Читать книгу Война и мир - Лев Толстой, Leo Tolstoy, Liev N. Tolstói - Страница 30
Часть первая
XXVII
ОглавлениеНаташа шепнула Николаю, что Вера уже расстроила Соню, украв у нее стихи и наговорив ей неприятностей. Николай покраснел и тотчас решительным шагом подошел к Вере и шепотом стал говорить ей, что ежели она посмеет сделать что-нибудь неприятное Соне, то он будет ее врагом на всю жизнь. Вера отговаривалась, извинялась и замечала так же шепотом, что неприлично говорить об этом, указывая на гостей, которые, заметив, что между братом и сестрой была какая-то неприятность, удалились от них.
– Мне все равно, я при всех скажу, – говорил почти громко Николай, – что у тебя дурное сердце и что ты находишь удовольствие вредить людям.
Окончив это дело, Николай, еще дрожа от волнения, отошел в дальний угол комнаты, где стояли Борис с Пьером. Он сел подле них с решительным и мрачным видом человека, который теперь на все готов и к которому лучше не обращаться ни с каким вопросом. Пьер, однако, со всегдашнею рассеянностью не замечая его состояния души и находясь в самом благодушном состоянии, которое было усилено еще приятным впечатлением музыки, которая всегда сильно действовала на него, несмотря на то, что он никогда не мог взять не фальшивя ни одной нотки, Пьер обратился к нему:
– Как вы славно спели! – сказал он.
Николай не отвечал.
– Вы каким чином поступаете в полк? – спросил он, чтобы спросить еще что-нибудь.

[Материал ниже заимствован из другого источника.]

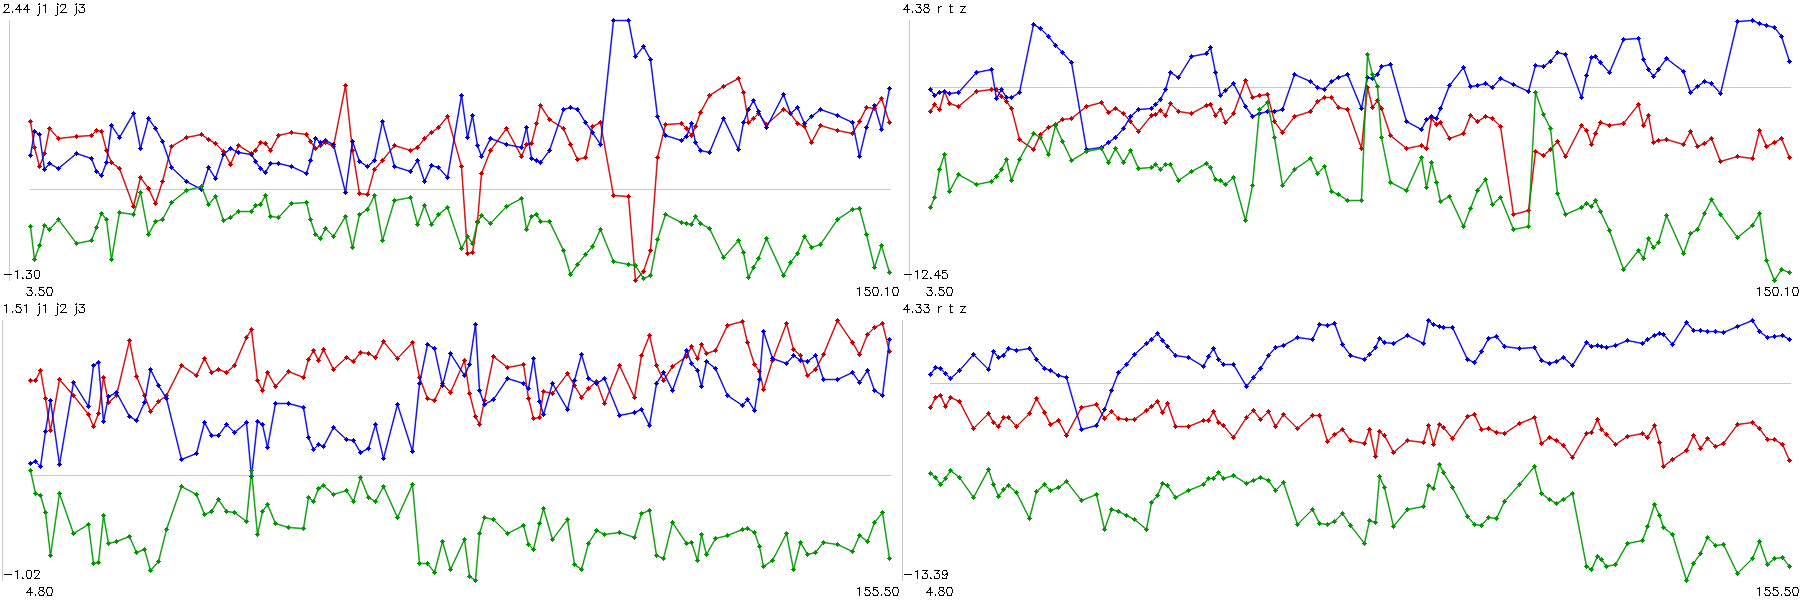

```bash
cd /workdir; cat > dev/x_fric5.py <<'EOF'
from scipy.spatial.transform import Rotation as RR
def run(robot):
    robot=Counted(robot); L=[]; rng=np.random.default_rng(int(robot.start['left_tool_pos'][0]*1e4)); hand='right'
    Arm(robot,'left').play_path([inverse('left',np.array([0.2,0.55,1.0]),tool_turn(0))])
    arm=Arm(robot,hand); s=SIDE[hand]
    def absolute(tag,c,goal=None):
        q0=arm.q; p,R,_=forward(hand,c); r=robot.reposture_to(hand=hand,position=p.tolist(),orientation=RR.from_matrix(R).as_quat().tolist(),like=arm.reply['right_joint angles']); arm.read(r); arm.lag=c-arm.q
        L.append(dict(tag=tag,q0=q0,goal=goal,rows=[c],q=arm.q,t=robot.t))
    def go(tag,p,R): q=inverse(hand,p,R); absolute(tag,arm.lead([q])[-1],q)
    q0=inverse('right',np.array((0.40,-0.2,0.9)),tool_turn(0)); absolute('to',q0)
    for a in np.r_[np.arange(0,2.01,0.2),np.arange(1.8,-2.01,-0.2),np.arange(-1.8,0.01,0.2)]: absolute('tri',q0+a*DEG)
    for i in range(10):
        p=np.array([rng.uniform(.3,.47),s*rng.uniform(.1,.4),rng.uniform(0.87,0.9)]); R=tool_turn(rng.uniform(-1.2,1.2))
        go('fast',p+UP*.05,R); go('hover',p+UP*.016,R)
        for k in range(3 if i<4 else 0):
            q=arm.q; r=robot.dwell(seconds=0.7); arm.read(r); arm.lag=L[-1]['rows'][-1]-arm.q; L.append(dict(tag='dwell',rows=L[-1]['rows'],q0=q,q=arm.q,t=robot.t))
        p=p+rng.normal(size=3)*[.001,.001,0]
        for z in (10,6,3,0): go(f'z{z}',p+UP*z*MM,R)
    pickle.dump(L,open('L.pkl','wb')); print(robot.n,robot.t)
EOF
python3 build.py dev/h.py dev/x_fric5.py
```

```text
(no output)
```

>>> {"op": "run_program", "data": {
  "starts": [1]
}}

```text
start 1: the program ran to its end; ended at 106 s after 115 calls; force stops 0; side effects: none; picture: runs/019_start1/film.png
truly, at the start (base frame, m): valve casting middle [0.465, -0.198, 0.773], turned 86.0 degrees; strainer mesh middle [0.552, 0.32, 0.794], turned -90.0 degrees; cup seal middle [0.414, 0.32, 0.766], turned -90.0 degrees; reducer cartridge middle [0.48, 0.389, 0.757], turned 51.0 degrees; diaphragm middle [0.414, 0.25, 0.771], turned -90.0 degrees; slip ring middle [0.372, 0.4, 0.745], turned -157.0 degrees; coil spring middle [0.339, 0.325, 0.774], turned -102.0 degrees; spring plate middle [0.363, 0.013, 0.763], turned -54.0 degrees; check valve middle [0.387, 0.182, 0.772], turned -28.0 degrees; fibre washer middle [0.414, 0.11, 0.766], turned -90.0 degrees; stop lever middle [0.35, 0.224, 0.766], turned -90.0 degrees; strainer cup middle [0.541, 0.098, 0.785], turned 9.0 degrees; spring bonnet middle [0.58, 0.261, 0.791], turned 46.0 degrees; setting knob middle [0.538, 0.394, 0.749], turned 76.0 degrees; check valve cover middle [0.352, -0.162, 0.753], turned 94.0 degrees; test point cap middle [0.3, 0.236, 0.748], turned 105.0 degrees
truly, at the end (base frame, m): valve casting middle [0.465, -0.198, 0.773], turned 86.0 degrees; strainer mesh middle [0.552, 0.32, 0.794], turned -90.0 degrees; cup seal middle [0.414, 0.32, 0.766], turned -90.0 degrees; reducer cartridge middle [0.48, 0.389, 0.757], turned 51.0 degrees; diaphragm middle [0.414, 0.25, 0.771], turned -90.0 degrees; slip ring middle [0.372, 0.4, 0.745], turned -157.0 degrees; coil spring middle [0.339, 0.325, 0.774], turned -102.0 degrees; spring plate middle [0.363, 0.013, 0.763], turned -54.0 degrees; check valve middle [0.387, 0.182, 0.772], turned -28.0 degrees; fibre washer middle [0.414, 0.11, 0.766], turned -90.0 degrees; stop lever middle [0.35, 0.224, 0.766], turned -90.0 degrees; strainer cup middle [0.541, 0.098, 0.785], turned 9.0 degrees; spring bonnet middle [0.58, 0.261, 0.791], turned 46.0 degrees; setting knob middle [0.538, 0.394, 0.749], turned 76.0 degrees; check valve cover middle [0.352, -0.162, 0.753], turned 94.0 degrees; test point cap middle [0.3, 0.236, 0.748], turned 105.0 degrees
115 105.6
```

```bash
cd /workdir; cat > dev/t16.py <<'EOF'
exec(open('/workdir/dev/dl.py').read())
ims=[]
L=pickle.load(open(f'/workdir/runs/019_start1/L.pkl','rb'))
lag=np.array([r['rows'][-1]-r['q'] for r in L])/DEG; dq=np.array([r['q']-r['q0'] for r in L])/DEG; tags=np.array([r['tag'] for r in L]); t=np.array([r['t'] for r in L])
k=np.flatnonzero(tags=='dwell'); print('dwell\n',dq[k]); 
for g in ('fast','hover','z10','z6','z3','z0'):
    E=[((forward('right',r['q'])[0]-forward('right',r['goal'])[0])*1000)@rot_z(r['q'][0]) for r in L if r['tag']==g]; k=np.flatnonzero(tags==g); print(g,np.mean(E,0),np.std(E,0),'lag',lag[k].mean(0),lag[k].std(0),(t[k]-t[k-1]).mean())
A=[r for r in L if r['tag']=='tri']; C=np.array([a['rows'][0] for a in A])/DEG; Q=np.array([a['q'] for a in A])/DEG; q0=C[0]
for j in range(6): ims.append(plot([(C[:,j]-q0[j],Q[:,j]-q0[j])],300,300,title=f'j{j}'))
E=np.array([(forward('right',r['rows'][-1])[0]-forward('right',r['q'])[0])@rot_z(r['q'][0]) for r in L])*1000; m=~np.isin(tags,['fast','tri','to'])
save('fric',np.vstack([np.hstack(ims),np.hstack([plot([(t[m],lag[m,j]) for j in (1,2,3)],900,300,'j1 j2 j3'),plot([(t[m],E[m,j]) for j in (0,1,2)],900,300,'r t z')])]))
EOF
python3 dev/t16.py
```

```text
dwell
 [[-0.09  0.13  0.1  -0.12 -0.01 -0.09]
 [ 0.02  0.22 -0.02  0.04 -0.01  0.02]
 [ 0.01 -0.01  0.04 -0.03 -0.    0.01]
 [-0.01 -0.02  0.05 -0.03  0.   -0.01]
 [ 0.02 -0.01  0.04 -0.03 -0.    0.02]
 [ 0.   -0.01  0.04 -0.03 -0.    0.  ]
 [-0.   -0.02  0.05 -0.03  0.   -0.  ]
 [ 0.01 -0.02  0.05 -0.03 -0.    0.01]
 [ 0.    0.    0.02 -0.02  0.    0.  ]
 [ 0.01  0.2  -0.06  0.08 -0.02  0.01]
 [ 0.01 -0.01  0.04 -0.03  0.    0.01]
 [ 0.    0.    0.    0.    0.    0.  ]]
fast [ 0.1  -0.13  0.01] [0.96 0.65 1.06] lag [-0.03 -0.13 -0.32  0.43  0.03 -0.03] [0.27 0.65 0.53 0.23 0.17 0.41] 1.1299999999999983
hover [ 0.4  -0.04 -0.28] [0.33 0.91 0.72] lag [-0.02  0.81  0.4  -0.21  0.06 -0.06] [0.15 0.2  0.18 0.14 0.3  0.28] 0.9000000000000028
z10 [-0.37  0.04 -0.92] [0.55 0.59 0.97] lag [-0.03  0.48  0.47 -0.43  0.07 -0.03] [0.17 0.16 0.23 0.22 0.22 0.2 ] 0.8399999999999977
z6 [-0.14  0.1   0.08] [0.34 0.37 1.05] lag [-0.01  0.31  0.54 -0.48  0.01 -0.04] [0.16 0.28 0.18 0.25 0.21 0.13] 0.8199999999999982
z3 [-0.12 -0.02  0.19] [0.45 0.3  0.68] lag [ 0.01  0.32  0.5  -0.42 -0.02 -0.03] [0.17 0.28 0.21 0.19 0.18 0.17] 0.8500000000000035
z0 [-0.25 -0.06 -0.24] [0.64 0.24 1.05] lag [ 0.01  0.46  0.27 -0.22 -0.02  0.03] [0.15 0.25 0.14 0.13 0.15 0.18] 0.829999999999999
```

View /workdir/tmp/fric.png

Николай, не соображая, что Пьер был нисколько не виноват в неприятности, сделанной ему Верой, и в надоевшем ему приставании Жюли, зло посмотрел на него.
– Мне предлагали хлопотать о зачислении меня камер-юнкером, и я отказался, потому что хочу быть обязанным только своему достоинству положением своим в войске, а не сесть на голову людям, достойнее меня. Я иду юнкером, – прибавил он, очень довольный тем, что сразу умел показать новому знакомому свое благородство и употребить военное выражение: «сесть на голову», – которое он только что подслушал у полковника.
– Да, мы всегда спорим с ним, – сказал Борис. – Я не нахожу ничего несправедливого поступить прямо майором. Ежели ты не достоин этого чина, – тебя выключат, а достоин, то ты скорее можешь быть полезен.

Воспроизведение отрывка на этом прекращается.